Impossível ler Clarice impassível. É que ela lida com a matéria prima, com o que

está atrás do pensamento, com aquilo lá que tentamos esconder. Precisamos

olhar e não ver, mas aí ela vem e escancara

claricemamente: “Tem uma passagem estreita dentro de mim, tão estreita que

suas paredes me lanham toda, mas essa passagem desemboca na largura de

Deus. Nem sempre tenho força para atravessar esse deserto sangrento, mesmo
sabendo que se me forçar a me doer todo entre as paredes, mesmo sabendo que

desembocarei para a luz aberta de um dia trêmulo de sol macio.” (Um Sopro de

Vida). Ler Clarice é um rito de passagem, uma forma de vir-a-ser.

O conto “Búfalo” do livro ‘Laços de Família’ revela um pouco dessa crueldade

necessária ao conhecimento do que é humano, demasiado humano. Artaud dizia

que só através da crueldade a criação e a vida são possíveis. É o que vamos

poder viver ao ler.

Um narrador onisciente nos apresenta toda a história e todos os sentimentos e

todas as reflexões da personagem. As falas acontecem mescladas à narração, na

terceira pessoa do singular.

O conto começa por uma conjunção adversativa, que já nos remete ao espaço

de uma dúvida. Um 'mas' inicia a história, e já não sabemos onde, porque e como

tudo começou, tudo já começado. Esse espaço de estranhamento e

indeterminação é reiterado: a mesma conjunção é usada mais três vezes nos três

parágrafos iniciais.
“Onde aprender a odiar para não morrer de amor?”(pg 163). A luta entre Eros

e Thanatos, amor e ódio, vida e morte pulsa durante todo o tempo do conto. O

tempo impossível do conto: onde encontrar ódio em plena primavera? Na

primavera onde as “bestas...se cristianizam em patas que arranham mas não

dói”(pg 163). O espaço do conto é muito conhecido pela autora, e ela mesma diz

a gênese desse conto na segunda parte de A Legião Estrangeira(1964)

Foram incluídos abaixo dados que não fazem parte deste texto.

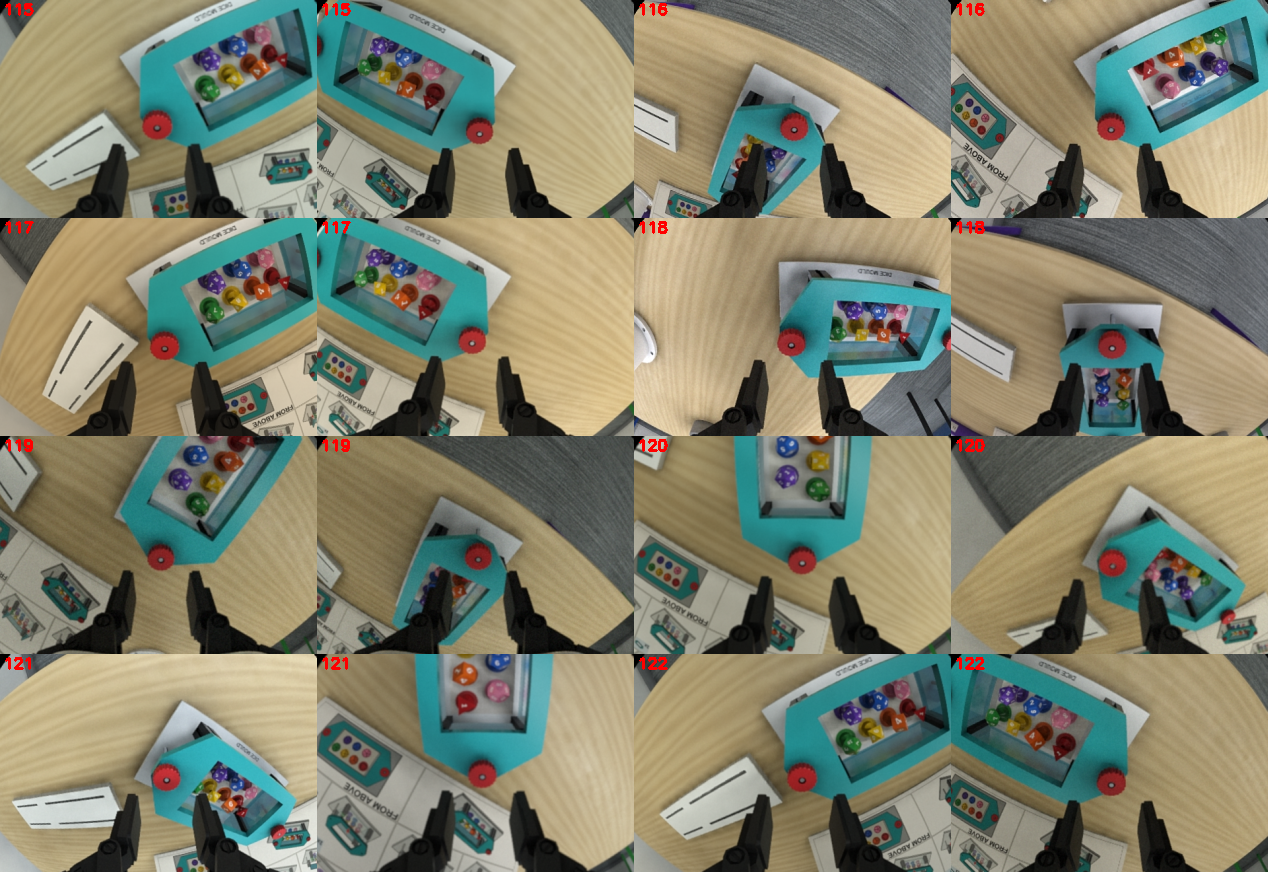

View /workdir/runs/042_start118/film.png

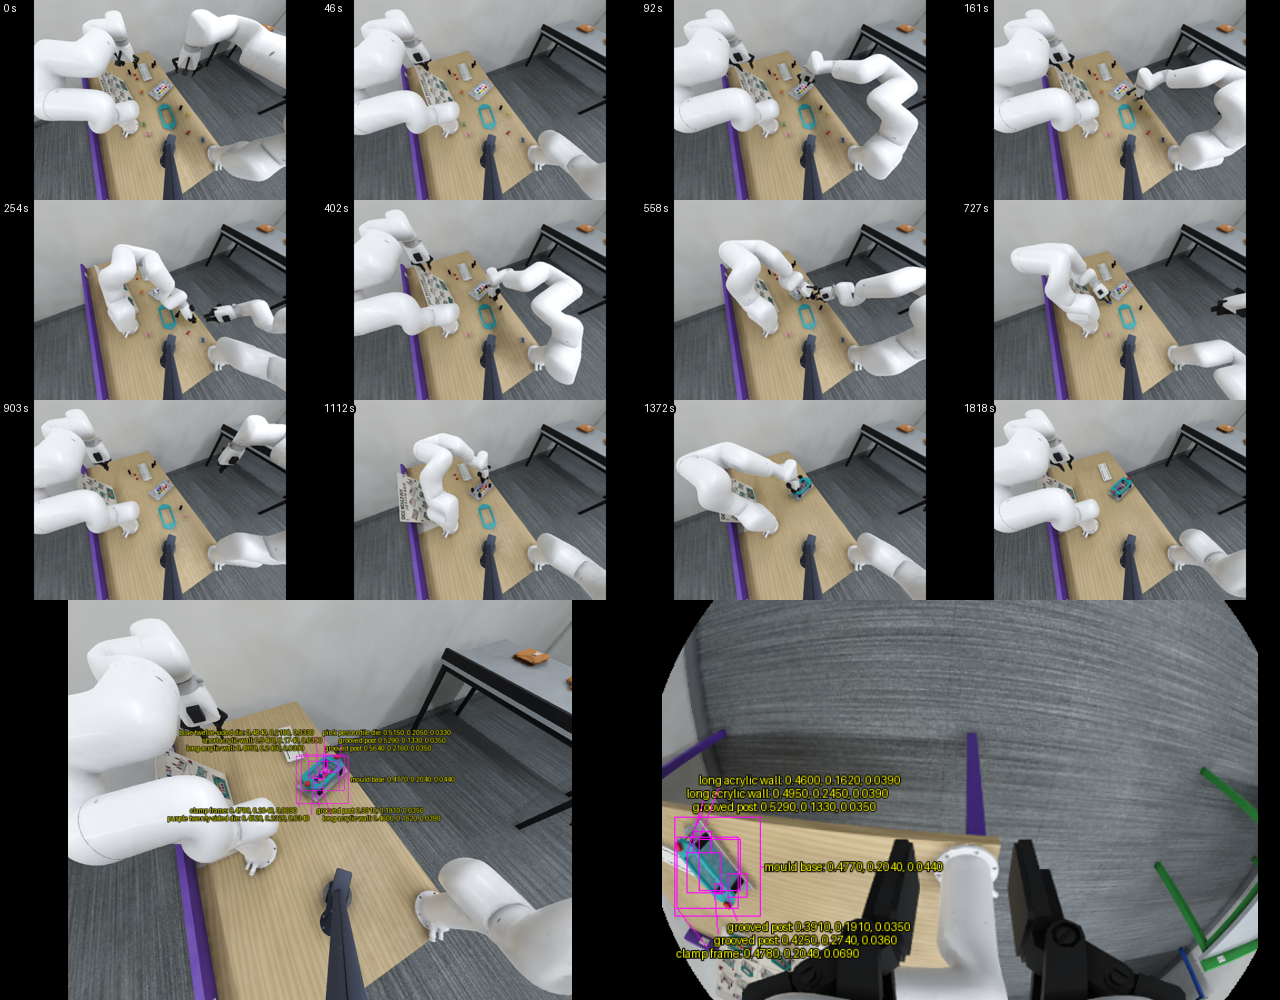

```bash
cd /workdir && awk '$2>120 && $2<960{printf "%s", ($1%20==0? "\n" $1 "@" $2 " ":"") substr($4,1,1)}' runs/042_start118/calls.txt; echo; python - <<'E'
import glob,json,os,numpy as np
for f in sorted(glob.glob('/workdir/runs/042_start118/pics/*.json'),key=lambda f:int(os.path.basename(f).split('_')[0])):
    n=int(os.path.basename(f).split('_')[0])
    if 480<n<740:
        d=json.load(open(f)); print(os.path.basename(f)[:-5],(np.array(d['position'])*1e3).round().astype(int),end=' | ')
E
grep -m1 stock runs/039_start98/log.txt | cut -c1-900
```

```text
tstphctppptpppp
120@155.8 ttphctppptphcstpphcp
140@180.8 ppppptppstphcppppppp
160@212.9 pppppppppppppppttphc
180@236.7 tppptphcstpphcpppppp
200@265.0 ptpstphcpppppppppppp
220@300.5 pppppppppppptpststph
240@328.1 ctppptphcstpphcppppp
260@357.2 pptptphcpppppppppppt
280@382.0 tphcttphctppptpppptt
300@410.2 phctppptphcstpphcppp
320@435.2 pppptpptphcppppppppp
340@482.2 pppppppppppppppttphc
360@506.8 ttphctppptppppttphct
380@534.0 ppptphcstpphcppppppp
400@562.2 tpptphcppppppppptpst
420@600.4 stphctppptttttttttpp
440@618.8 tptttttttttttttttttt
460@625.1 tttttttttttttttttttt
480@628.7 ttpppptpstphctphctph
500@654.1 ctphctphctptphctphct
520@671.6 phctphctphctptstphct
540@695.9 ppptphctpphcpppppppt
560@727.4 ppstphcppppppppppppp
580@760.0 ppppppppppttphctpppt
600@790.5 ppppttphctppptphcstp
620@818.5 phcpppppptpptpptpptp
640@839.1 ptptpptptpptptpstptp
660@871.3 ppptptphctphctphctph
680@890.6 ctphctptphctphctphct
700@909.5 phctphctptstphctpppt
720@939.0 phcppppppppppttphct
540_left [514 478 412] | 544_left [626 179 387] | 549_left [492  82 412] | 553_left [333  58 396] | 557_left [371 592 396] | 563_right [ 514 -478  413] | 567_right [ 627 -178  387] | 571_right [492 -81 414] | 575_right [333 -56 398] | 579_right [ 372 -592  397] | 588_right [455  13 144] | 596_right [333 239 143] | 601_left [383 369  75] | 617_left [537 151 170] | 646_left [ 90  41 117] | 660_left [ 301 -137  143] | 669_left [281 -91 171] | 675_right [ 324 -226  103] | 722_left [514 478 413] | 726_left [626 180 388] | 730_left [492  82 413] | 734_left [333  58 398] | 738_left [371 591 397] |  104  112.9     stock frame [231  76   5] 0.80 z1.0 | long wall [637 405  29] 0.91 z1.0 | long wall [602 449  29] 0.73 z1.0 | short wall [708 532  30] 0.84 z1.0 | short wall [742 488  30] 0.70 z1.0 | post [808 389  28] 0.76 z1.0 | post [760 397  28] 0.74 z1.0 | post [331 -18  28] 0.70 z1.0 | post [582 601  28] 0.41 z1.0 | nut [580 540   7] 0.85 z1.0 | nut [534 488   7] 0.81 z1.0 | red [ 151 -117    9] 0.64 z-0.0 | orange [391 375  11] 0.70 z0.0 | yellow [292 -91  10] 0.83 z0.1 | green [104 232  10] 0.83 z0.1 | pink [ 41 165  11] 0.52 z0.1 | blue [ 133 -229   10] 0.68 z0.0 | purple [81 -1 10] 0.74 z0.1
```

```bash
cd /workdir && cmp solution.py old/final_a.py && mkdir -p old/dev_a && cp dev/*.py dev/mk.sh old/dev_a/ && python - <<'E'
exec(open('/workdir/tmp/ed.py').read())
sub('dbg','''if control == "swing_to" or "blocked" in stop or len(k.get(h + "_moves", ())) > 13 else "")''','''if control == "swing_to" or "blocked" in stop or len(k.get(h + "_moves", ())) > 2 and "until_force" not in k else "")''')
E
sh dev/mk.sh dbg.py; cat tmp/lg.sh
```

intitulada “Fundo de Gaveta”: “ 'O Búfalo' me lembra muito vagamente um rosto

que vi numa mulher ou em várias, ou em homens, em uma das mil visitas que fiz a
jardins zoológicos. Nessa, um tigre olhou para mim, eu olhei para ele, ele

sustentou o olhar, eu não, e vim embora até hoje. O conto nada tem a ver com

tudo isso, foi escrito e deixado de lado. Um dia reli-o e senti um choque de mal-

estar e horror”1. Numa carta escrita de Washington, em 1956, Clarice diz: “ Um

dia desses tive um ódio muito forte, que eu nunca me permiti; era mais uma

necessidade de ódio. Então escrevi um conto chamado “O Búfalo”, tão, tão forte,

que por experiência fui ler para Mafalda, Arnaldo Pires..., eles sentiram até um

mal estar. O rapaz disse que o conto todo parece feito de entranhas...”2. Assim, já

não sabemos se o autor é o narrador ou a personagem, ou se é todos. O sujeito

se perde e se multiplica na escritura.

Esse conto é uma descida aos infernos, sete círculos mais um, cada círculo

representado por um animal. O oitavo passageiro, alienígena e tão conhecido, é a

própria treva encarnada, o chifrudo, o coisa-ruim, o ódio ébano em olhos carmim,

que a mulher foi buscar. A mulher, Orfeu outro, não desce para buscar o amor,

mas para matá-lo. E descobre que matar o amor-em-si é mesmo morrer.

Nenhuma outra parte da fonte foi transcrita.